The Cave | The Mad Shitter

I shuffled into the cave and made my way through the smell of mold and exhaust to my dirt-encrusted seat.  My green flannel was as faded and depressing as the white painted surroundings.  Thick mounds of dirt collected in the rocky texture of the walls.  Chips of stone cracked from the ceiling and bombed my workbench, sending fragments of rock plopping into my glass of water.  I sighed, my only comfort being the hope of seeing one of those things crack someone on the head, preferably someone in management.
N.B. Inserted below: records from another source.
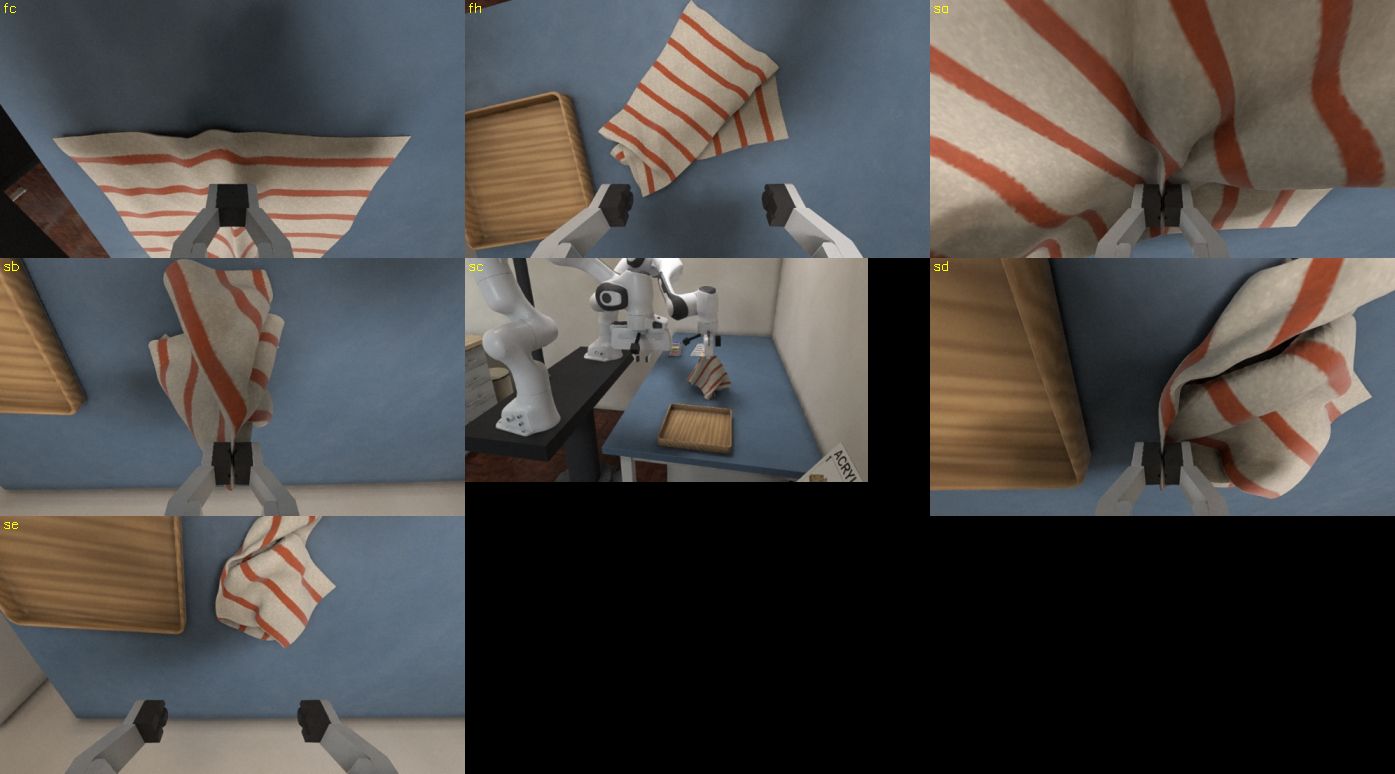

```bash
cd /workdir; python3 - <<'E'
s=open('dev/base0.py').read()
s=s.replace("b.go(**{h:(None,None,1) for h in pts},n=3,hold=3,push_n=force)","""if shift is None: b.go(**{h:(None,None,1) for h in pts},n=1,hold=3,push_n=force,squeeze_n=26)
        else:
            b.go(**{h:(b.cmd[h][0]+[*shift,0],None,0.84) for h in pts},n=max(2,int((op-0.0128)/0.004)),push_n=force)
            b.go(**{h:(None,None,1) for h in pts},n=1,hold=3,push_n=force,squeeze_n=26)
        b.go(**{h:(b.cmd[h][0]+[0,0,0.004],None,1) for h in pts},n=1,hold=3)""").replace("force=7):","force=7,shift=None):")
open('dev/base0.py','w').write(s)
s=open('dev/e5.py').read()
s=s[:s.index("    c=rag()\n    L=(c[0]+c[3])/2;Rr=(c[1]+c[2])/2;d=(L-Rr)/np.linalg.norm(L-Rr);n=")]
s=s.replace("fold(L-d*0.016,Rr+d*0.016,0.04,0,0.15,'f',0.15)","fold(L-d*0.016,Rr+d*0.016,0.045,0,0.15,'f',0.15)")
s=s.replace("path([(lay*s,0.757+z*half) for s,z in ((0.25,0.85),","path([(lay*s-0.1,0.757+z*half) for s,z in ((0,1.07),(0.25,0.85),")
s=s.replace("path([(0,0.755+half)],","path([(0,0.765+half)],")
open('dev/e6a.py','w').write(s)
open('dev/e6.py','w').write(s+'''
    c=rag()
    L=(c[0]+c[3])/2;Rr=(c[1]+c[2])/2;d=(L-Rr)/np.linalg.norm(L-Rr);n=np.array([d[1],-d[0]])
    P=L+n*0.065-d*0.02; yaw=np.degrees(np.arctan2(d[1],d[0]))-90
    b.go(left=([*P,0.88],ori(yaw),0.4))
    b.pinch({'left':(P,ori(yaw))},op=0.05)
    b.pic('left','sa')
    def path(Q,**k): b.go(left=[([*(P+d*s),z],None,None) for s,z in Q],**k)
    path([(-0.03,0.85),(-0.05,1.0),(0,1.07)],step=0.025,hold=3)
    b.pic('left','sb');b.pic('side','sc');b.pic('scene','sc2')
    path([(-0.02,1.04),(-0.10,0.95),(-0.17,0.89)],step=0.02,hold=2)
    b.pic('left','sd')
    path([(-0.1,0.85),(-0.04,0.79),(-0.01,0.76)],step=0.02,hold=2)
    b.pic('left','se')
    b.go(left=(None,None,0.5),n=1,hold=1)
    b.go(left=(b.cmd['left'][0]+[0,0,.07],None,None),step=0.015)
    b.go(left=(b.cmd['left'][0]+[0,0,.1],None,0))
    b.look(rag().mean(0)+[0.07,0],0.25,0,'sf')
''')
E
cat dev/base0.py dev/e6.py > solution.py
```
There was a series of five or six openings on the east side of the cave, near my department, that would be filled all day with semis dropping off loads of lost cargo and pickup trucks carrying away garbage some idiot won in an auction.   Pretty much everyone ignored the row of signs that said, “please shut off your engine!” and they left their motors running, dumping toxic fumes into the cave.  I was getting bronchitis every three months.

As usual, my two fellow technicians were already well into their shift.  Judd was rail-thin because he never ate due to his bad teeth.  He was fixated on his computer monitor, leg vibrating like a jackhammer, powered with coffee.  He always smelled like old meat and his face was wrinkled like a slab of greyed roast beef.  I loathed him for getting me hired at that place.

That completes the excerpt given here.